Laura DuPont is arguably the greatest female tennis player in North Carolina history, and she did it all on her own before Title IX and before women’s tennis received its rightful recognition.
Born in 1949 in Louisville, she moved to Charlotte when she was a sophomore in high school. While in high school she won the state 16-and-under and 18-and-under singles junior championships, and then the state adult championship. She also averaged a whopping 38 points per game on the basketball court.
Laura went on to star in both sports at UNC Chapel Hill. In 1970, she won the women’s collegiate national championships, the first women’s national title ever for the Tar Heels – she also was the school’s first female All-America honoree. In 1971, Laura was ranked No. 1 in the South, and that year she reached the quarterfinals of the U.S. Open. She also led the women’s basketball team in scoring in her two seasons in Chapel Hill.
After graduating in 1972, Laura competed professionally from 1972 to 1984, at one time being ranked as high as No. 9 in the country. Among her career highlights, she won both the U.S. Clay National Championships and the German Open in 1977, the Canadian Open in 1979 and the U.S. Open 35 and over singles title in 1984.
Her career spanned the formative years for the Women’s Tennis Association (WTA) – for 10 years, she was elected by her peers to lead as an officer and board member. “Laura was an athlete and a woman who knew how to win on and off the court, and she embodied everything the founders of women’s professional tennis envisioned when we started our movement in 1970,” said Billie Jean King.
Added Pam Shriver: “Laura and I first teamed up in doubles in the late ’70s when I was a newcomer on the WTA Tour and she was an experienced veteran. We won tournaments, played against the best in the world and even qualified for the Tour Championships. She was the opposite of a self-promoter – just a hard-working lover of tennis.”

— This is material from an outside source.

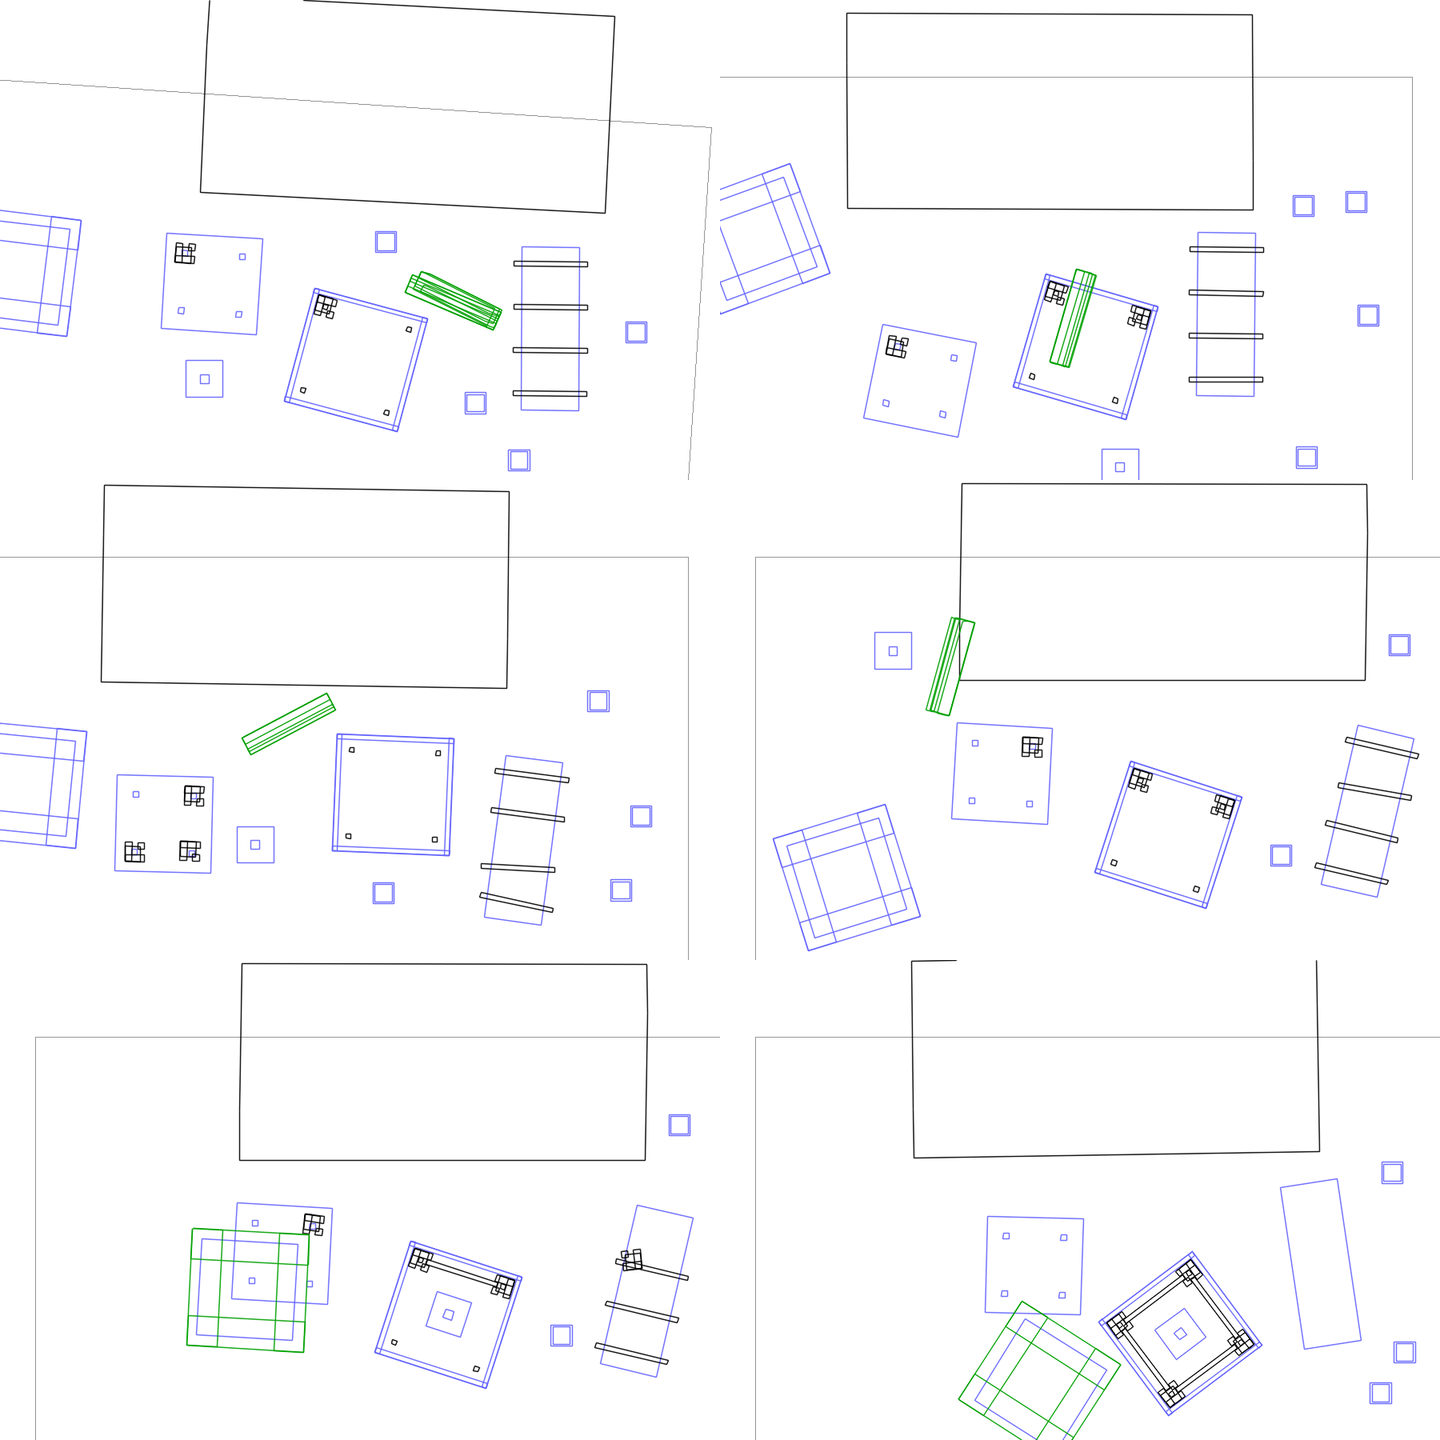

Laura died on Feb. 20, 2002, of cancer, at the age of 52, but her legacy of achievement lives on. “Laura’s lifetime career record speaks for itself, but what you won’t find in the record books is all that Laura did off the court,” said Peachy Kellmeyer, who has overseen WTA operations for more than four decades. “She was the consummate role model, sacrificing much of her time and resources to improve and advance women’s tennis and its players.”
She is survived by her mother, Pauline DuPont, who remarkably at age 101 still lives alone in Charlotte, a sister, Suzette DuPont Wright of Georgetown, S.C., and three brothers, Mark C. DuPont, Paul Y. DuPont and Greg C. DuPont, all of Charlotte. She is a member of four halls of fame: North Carolina Tennis Hall of Fame (1977); Charlotte Catholic High School Hall of Fame (2000); ITA Women’s Collegiate Tennis Hall of Fame (2002); and the Southern Tennis Hall of Fame (2018).